Thursday, June 4, 2015

Grilled Vegetables



One of my favorite grill recipes is assorted grilled vegetables.  The best thing about it is not only the grilled smoky flavor, but your can use pretty much any vegetable that is in season.  A couple of key gadgets you will need are a Vegetable Grill Basket/perforated Grill Wok and a spatula for keeping the vegetables from charring.  These items can be purchased pretty much anywhere that sells cooking supplies or grills.  The following recipe is one I came up with and use as a base.  I make add a different vegetable now and then to keep it different.



2-3 Zucchini squash

2-3 Yellow Summer Squash

1 Purple onion

8 oz. Sliced Mushrooms

Garlic Powder to taste

Salt and Pepper to taste

Extra Virgin Olive oil


1.   Preheat/Prepare a gas or charcoal grill for high heat.
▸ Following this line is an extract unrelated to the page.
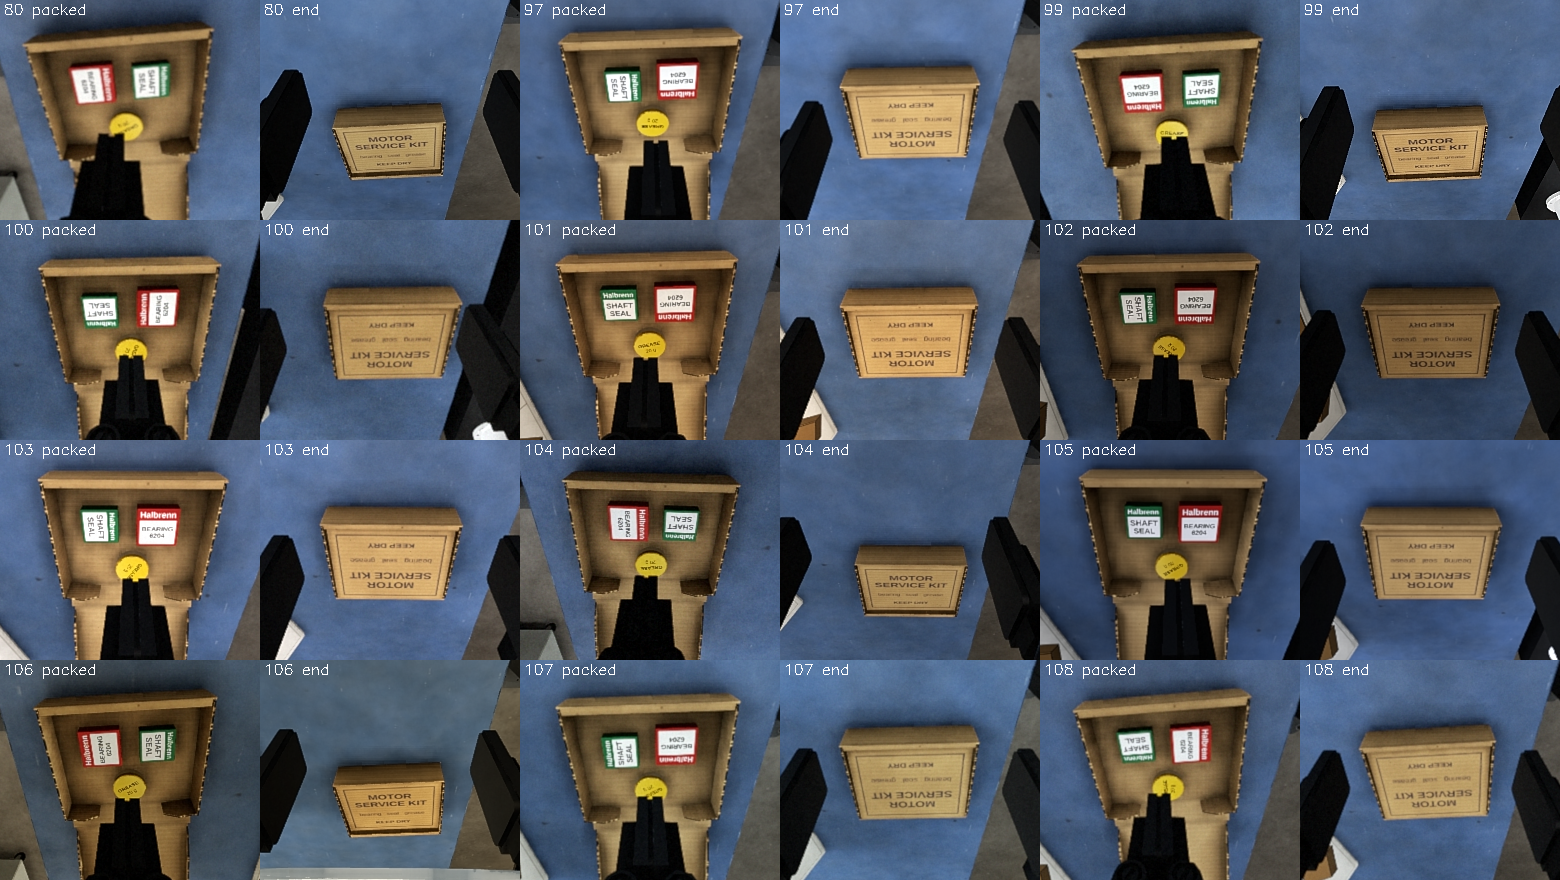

2.    Slice zucchini and yellow squash into rounds and place in a large bowl (I use a mandolin slicer so all the squash discs cook evenly. 

3.    Add mushrooms.

4.    Cut up the onion in medium size chunks and add to bowl.  Depending on the size of the onion, I usually just peel and quarter the only and separate the layers.

5.   Pour enough Olive oil over the vegetables to coat them and mix the vegetables together by hand until all pieces are covered with oil.
  
6.    Add garlic powder, salt and pepper to taste and mix again.

7.    Once the grill is hot, place vegetable grill over the hottest part of the flame and pour in the vegetables.

 8.   Close the lid on the grill to let the smoke flavor the vegetables.9.      Keep an eye on the vegetables, stirring frequently so the vegetables do not stick or char.

10.  When vegetables are cooked to the firmness of your choice, remove from the grill and pour the vegetables back into the mixing bowl you used earlier.


        Serve hot with the meat or poultry of choice or over a bed of flavored rice (herb and chicken for example) or curried couscous (Near East is one of my go to quick cook couscous brands.)


Variations:  Add chopped asparagus, small cherry tomatoes, and fresh herbs like oregano, basil or thyme.  You can substitute your favorite seasoning also.  I like Cajun seasoning for this recipe a lot. 

Have fun and don’t be afraid to add whatever vegetable you like.  However, I don’t think root vegetables or raw potato will work well here.  They are best oven roasted.